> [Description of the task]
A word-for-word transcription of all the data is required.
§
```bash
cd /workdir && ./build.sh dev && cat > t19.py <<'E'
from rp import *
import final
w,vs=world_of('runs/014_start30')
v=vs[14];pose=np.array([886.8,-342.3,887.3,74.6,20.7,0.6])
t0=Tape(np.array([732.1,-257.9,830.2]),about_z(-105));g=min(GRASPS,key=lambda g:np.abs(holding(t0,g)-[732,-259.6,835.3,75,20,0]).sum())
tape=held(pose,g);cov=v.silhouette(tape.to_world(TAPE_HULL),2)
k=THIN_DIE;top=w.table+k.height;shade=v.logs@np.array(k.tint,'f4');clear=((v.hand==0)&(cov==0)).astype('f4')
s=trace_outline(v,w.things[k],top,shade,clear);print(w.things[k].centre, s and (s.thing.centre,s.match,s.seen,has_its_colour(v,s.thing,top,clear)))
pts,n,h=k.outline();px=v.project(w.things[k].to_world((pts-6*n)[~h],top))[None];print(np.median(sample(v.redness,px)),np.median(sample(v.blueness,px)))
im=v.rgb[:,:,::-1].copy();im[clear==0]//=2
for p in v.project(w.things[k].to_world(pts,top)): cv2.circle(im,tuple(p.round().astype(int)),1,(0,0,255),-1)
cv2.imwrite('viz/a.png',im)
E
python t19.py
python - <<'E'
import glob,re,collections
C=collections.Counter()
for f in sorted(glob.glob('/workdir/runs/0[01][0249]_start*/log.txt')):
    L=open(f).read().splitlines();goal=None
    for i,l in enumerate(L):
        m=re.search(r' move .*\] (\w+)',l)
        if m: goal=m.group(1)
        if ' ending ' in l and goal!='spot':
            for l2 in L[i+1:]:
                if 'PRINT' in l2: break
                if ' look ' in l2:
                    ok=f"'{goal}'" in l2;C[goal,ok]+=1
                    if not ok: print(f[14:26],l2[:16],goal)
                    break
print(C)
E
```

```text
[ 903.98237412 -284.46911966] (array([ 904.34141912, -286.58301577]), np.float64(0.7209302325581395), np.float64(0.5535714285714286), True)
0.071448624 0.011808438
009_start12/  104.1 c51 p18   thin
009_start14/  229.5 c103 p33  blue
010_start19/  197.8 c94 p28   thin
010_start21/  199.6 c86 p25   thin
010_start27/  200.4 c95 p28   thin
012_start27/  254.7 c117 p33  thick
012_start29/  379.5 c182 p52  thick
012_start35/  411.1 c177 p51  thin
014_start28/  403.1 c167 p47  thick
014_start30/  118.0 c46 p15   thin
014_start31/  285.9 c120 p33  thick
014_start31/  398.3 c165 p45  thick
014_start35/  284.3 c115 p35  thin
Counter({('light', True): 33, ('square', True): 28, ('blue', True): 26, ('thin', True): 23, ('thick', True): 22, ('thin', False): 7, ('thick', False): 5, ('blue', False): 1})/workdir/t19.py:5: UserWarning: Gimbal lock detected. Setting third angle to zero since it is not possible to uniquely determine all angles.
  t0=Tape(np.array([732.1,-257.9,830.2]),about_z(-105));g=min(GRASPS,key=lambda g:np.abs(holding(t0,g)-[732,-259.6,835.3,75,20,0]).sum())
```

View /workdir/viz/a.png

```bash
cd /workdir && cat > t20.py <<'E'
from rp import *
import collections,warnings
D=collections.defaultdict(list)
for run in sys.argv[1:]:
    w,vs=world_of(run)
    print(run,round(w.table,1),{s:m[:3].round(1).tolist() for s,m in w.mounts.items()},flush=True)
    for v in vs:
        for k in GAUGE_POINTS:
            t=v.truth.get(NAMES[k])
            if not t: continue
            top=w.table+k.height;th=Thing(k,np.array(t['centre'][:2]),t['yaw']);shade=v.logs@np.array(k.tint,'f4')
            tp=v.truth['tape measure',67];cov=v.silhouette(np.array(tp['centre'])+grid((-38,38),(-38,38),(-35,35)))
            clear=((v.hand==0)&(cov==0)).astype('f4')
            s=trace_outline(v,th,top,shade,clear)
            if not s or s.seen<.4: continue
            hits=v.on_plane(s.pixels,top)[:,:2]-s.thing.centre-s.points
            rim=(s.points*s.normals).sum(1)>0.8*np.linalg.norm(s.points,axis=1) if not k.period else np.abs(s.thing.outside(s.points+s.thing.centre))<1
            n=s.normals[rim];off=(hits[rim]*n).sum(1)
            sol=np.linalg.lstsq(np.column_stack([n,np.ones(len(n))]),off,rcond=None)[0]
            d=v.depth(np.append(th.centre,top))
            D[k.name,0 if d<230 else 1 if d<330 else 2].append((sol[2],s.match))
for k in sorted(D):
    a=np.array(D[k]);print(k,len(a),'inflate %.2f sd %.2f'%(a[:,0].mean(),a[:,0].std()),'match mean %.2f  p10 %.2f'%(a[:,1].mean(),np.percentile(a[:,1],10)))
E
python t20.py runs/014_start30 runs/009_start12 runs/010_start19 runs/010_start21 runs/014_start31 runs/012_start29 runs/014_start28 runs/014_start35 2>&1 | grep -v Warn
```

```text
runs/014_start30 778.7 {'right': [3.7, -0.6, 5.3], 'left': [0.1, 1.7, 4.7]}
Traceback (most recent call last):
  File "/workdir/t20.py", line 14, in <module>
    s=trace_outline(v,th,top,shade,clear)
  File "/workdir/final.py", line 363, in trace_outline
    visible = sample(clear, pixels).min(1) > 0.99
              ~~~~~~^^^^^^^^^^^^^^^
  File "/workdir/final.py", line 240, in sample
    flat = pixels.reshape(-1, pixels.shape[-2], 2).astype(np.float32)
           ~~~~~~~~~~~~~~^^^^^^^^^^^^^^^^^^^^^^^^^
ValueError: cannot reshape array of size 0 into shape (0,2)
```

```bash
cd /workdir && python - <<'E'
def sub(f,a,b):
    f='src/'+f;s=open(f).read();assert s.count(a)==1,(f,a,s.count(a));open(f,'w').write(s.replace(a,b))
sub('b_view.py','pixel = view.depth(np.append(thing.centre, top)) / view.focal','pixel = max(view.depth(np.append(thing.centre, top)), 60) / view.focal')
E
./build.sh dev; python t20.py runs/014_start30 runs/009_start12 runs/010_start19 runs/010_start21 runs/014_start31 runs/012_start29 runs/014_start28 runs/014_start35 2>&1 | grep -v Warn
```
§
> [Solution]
```bash
cd /workdir && ./build.sh dev && cat > t19.py <<'E'
from rp import *
import final
w,vs=world_of('runs/014_start30')
v=vs[14];pose=np.array([886.8,-342.3,887.3,74.6,20.7,0.6])
t0=Tape(np.array([732.1,-257.9,830.2]),about_z(-105));g=min(GRASPS,key=lambda g:np.abs(holding(t0,g)-[732,-259.6,835.3,75,20,0]).sum())
tape=held(pose,g);cov=v.silhouette(tape.to_world(TAPE_HULL),2)
k=THIN_DIE;top=w.table+k.height;shade=v.logs@np.array(k.tint,'f4');clear=((v.hand==0)&(cov==0)).astype('f4')
s=trace_outline(v,w.things[k],top,shade,clear);print(w.things[k].centre, s and (s.thing.centre,s.match,s.seen,has_its_colour(v,s.thing,top,clear)))
pts,n,h=k.outline();px=v.project(w.things[k].to_world((pts-6*n)[~h],top))[None];print(np.median(sample(v.redness,px)),np.median(sample(v.blueness,px)))
im=v.rgb[:,:,::-1].copy();im[clear==0]//=2
for p in v.project(w.things[k].to_world(pts,top)): cv2.circle(im,tuple(p.round().astype(int)),1,(0,0,255),-1)
cv2.imwrite('viz/a.png',im)
E
python t19.py
python - <<'E'
import glob,re,collections
C=collections.Counter()
for f in sorted(glob.glob('/workdir/runs/0[01][0249]_start*/log.txt')):
    L=open(f).read().splitlines();goal=None
    for i,l in enumerate(L):
        m=re.search(r' move .*\] (\w+)',l)
        if m: goal=m.group(1)
        if ' ending ' in l and goal!='spot':
            for l2 in L[i+1:]:
                if 'PRINT' in l2: break
                if ' look ' in l2:
                    ok=f"'{goal}'" in l2;C[goal,ok]+=1
                    if not ok: print(f[14:26],l2[:16],goal)
                    break
print(C)
E
```

```text
[ 903.98237412 -284.46911966] (array([ 904.34141912, -286.58301577]), np.float64(0.7209302325581395), np.float64(0.5535714285714286), True)
0.071448624 0.011808438
009_start12/  104.1 c51 p18   thin
009_start14/  229.5 c103 p33  blue
010_start19/  197.8 c94 p28   thin
010_start21/  199.6 c86 p25   thin
010_start27/  200.4 c95 p28   thin
012_start27/  254.7 c117 p33  thick
012_start29/  379.5 c182 p52  thick
012_start35/  411.1 c177 p51  thin
014_start28/  403.1 c167 p47  thick
014_start30/  118.0 c46 p15   thin
014_start31/  285.9 c120 p33  thick
014_start31/  398.3 c165 p45  thick
014_start35/  284.3 c115 p35  thin
Counter({('light', True): 33, ('square', True): 28, ('blue', True): 26, ('thin', True): 23, ('thick', True): 22, ('thin', False): 7, ('thick', False): 5, ('blue', False): 1})/workdir/t19.py:5: UserWarning: Gimbal lock detected. Setting third angle to zero since it is not possible to uniquely determine all angles.
  t0=Tape(np.array([732.1,-257.9,830.2]),about_z(-105));g=min(GRASPS,key=lambda g:np.abs(holding(t0,g)-[732,-259.6,835.3,75,20,0]).sum())
```

View /workdir/viz/a.png

```bash
cd /workdir && cat > t20.py <<'E'
from rp import *
import collections,warnings
D=collections.defaultdict(list)
for run in sys.argv[1:]:
    w,vs=world_of(run)
    print(run,round(w.table,1),{s:m[:3].round(1).tolist() for s,m in w.mounts.items()},flush=True)
    for v in vs:
        for k in GAUGE_POINTS:
            t=v.truth.get(NAMES[k])
            if not t: continue
            top=w.table+k.height;th=Thing(k,np.array(t['centre'][:2]),t['yaw']);shade=v.logs@np.array(k.tint,'f4')
            tp=v.truth['tape measure',67];cov=v.silhouette(np.array(tp['centre'])+grid((-38,38),(-38,38),(-35,35)))
            clear=((v.hand==0)&(cov==0)).astype('f4')
            s=trace_outline(v,th,top,shade,clear)
            if not s or s.seen<.4: continue
            hits=v.on_plane(s.pixels,top)[:,:2]-s.thing.centre-s.points
            rim=(s.points*s.normals).sum(1)>0.8*np.linalg.norm(s.points,axis=1) if not k.period else np.abs(s.thing.outside(s.points+s.thing.centre))<1
            n=s.normals[rim];off=(hits[rim]*n).sum(1)
            sol=np.linalg.lstsq(np.column_stack([n,np.ones(len(n))]),off,rcond=None)[0]
            d=v.depth(np.append(th.centre,top))
            D[k.name,0 if d<230 else 1 if d<330 else 2].append((sol[2],s.match))
for k in sorted(D):
    a=np.array(D[k]);print(k,len(a),'inflate %.2f sd %.2f'%(a[:,0].mean(),a[:,0].std()),'match mean %.2f  p10 %.2f'%(a[:,1].mean(),np.percentile(a[:,1],10)))
E
python t20.py runs/014_start30 runs/009_start12 runs/010_start19 runs/010_start21 runs/014_start31 runs/012_start29 runs/014_start28 runs/014_start35 2>&1 | grep -v Warn
```

```text
runs/014_start30 778.7 {'right': [3.7, -0.6, 5.3], 'left': [0.1, 1.7, 4.7]}
Traceback (most recent call last):
  File "/workdir/t20.py", line 14, in <module>
    s=trace_outline(v,th,top,shade,clear)
  File "/workdir/final.py", line 363, in trace_outline
    visible = sample(clear, pixels).min(1) > 0.99
              ~~~~~~^^^^^^^^^^^^^^^
  File "/workdir/final.py", line 240, in sample
    flat = pixels.reshape(-1, pixels.shape[-2], 2).astype(np.float32)
           ~~~~~~~~~~~~~~^^^^^^^^^^^^^^^^^^^^^^^^^
ValueError: cannot reshape array of size 0 into shape (0,2)
```

```bash
cd /workdir && python - <<'E'
def sub(f,a,b):
    f='src/'+f;s=open(f).read();assert s.count(a)==1,(f,a,s.count(a));open(f,'w').write(s.replace(a,b))
sub('b_view.py','pixel = view.depth(np.append(thing.centre, top)) / view.focal','pixel = max(view.depth(np.append(thing.centre, top)), 60) / view.focal')
E
./build.sh dev; python t20.py runs/014_start30 runs/009_start12 runs/010_start19 runs/010_start21 runs/014_start31 runs/012_start29 runs/014_start28 runs/014_start35 2>&1 | grep -v Warn
```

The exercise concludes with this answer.